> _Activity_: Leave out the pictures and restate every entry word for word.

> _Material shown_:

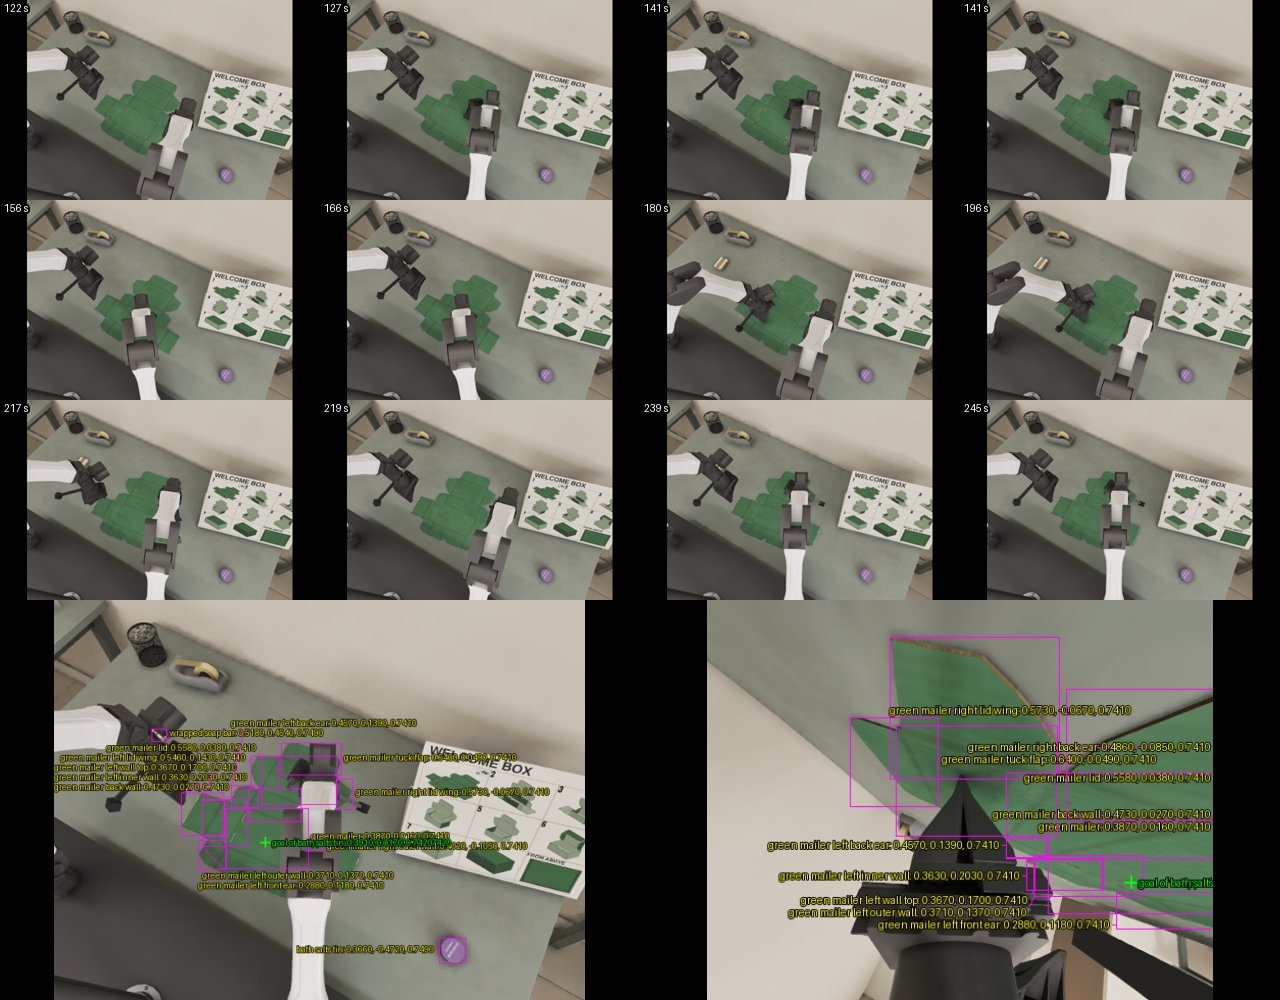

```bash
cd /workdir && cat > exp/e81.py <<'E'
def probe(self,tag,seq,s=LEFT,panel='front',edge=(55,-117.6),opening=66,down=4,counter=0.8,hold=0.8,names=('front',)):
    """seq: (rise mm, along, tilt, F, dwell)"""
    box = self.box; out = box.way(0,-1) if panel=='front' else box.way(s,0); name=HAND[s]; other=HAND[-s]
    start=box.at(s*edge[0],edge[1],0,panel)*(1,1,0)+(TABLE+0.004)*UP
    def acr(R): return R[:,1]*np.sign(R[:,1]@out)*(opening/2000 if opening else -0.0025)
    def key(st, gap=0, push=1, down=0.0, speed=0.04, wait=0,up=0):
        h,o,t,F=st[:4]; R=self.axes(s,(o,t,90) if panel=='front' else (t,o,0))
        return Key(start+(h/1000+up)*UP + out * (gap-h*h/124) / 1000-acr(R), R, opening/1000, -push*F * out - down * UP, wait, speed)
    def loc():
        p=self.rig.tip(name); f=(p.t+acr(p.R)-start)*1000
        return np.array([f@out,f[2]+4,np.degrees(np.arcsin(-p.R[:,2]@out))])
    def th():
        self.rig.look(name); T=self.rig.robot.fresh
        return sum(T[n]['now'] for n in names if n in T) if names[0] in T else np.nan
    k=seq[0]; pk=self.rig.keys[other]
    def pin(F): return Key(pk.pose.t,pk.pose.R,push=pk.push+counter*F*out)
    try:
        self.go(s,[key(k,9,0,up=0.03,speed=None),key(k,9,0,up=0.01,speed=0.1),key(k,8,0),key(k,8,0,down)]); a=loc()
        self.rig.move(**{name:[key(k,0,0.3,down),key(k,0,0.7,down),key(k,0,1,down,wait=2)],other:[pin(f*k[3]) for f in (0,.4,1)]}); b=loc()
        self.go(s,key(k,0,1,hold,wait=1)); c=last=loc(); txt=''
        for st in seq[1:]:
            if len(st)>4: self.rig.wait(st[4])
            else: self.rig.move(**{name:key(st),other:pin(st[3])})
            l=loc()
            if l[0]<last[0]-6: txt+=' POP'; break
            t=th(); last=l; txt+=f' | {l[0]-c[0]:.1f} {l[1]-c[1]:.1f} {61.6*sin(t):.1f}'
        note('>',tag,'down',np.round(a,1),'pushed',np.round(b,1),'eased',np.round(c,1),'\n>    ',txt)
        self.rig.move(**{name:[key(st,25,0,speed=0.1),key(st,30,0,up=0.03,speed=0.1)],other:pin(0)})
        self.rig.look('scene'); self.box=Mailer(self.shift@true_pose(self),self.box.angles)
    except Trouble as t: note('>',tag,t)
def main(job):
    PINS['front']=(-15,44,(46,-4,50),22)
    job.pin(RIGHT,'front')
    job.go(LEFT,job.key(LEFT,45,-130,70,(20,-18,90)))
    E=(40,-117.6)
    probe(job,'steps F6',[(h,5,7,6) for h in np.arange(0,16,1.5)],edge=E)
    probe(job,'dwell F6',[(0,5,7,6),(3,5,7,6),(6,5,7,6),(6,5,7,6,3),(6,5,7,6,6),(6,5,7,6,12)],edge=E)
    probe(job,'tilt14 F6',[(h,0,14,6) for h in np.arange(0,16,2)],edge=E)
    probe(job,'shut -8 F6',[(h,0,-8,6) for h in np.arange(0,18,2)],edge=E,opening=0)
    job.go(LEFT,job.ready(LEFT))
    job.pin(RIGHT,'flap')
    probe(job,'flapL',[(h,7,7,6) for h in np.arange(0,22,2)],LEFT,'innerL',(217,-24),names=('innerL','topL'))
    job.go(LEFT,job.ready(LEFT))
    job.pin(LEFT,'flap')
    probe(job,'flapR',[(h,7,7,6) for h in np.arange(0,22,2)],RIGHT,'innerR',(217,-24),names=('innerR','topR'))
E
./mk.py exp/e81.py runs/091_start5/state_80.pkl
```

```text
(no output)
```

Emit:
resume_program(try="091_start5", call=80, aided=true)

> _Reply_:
```bash
cd /workdir && cat > exp/e81.py <<'E'
def probe(self,tag,seq,s=LEFT,panel='front',edge=(55,-117.6),opening=66,down=4,counter=0.8,hold=0.8,names=('front',)):
    """seq: (rise mm, along, tilt, F, dwell)"""
    box = self.box; out = box.way(0,-1) if panel=='front' else box.way(s,0); name=HAND[s]; other=HAND[-s]
    start=box.at(s*edge[0],edge[1],0,panel)*(1,1,0)+(TABLE+0.004)*UP
    def acr(R): return R[:,1]*np.sign(R[:,1]@out)*(opening/2000 if opening else -0.0025)
    def key(st, gap=0, push=1, down=0.0, speed=0.04, wait=0,up=0):
        h,o,t,F=st[:4]; R=self.axes(s,(o,t,90) if panel=='front' else (t,o,0))
        return Key(start+(h/1000+up)*UP + out * (gap-h*h/124) / 1000-acr(R), R, opening/1000, -push*F * out - down * UP, wait, speed)
    def loc():
        p=self.rig.tip(name); f=(p.t+acr(p.R)-start)*1000
        return np.array([f@out,f[2]+4,np.degrees(np.arcsin(-p.R[:,2]@out))])
    def th():
        self.rig.look(name); T=self.rig.robot.fresh
        return sum(T[n]['now'] for n in names if n in T) if names[0] in T else np.nan
    k=seq[0]; pk=self.rig.keys[other]
    def pin(F): return Key(pk.pose.t,pk.pose.R,push=pk.push+counter*F*out)
    try:
        self.go(s,[key(k,9,0,up=0.03,speed=None),key(k,9,0,up=0.01,speed=0.1),key(k,8,0),key(k,8,0,down)]); a=loc()
        self.rig.move(**{name:[key(k,0,0.3,down),key(k,0,0.7,down),key(k,0,1,down,wait=2)],other:[pin(f*k[3]) for f in (0,.4,1)]}); b=loc()
        self.go(s,key(k,0,1,hold,wait=1)); c=last=loc(); txt=''
        for st in seq[1:]:
            if len(st)>4: self.rig.wait(st[4])
            else: self.rig.move(**{name:key(st),other:pin(st[3])})
            l=loc()
            if l[0]<last[0]-6: txt+=' POP'; break
            t=th(); last=l; txt+=f' | {l[0]-c[0]:.1f} {l[1]-c[1]:.1f} {61.6*sin(t):.1f}'
        note('>',tag,'down',np.round(a,1),'pushed',np.round(b,1),'eased',np.round(c,1),'\n>    ',txt)
        self.rig.move(**{name:[key(st,25,0,speed=0.1),key(st,30,0,up=0.03,speed=0.1)],other:pin(0)})
        self.rig.look('scene'); self.box=Mailer(self.shift@true_pose(self),self.box.angles)
    except Trouble as t: note('>',tag,t)
def main(job):
    PINS['front']=(-15,44,(46,-4,50),22)
    job.pin(RIGHT,'front')
    job.go(LEFT,job.key(LEFT,45,-130,70,(20,-18,90)))
    E=(40,-117.6)
    probe(job,'steps F6',[(h,5,7,6) for h in np.arange(0,16,1.5)],edge=E)
    probe(job,'dwell F6',[(0,5,7,6),(3,5,7,6),(6,5,7,6),(6,5,7,6,3),(6,5,7,6,6),(6,5,7,6,12)],edge=E)
    probe(job,'tilt14 F6',[(h,0,14,6) for h in np.arange(0,16,2)],edge=E)
    probe(job,'shut -8 F6',[(h,0,-8,6) for h in np.arange(0,18,2)],edge=E,opening=0)
    job.go(LEFT,job.ready(LEFT))
    job.pin(RIGHT,'flap')
    probe(job,'flapL',[(h,7,7,6) for h in np.arange(0,22,2)],LEFT,'innerL',(217,-24),names=('innerL','topL'))
    job.go(LEFT,job.ready(LEFT))
    job.pin(LEFT,'flap')
    probe(job,'flapR',[(h,7,7,6) for h in np.arange(0,22,2)],RIGHT,'innerR',(217,-24),names=('innerR','topR'))
E
./mk.py exp/e81.py runs/091_start5/state_80.pkl
```

```text
(no output)
```

Emit:
resume_program(try="091_start5", call=80, aided=true)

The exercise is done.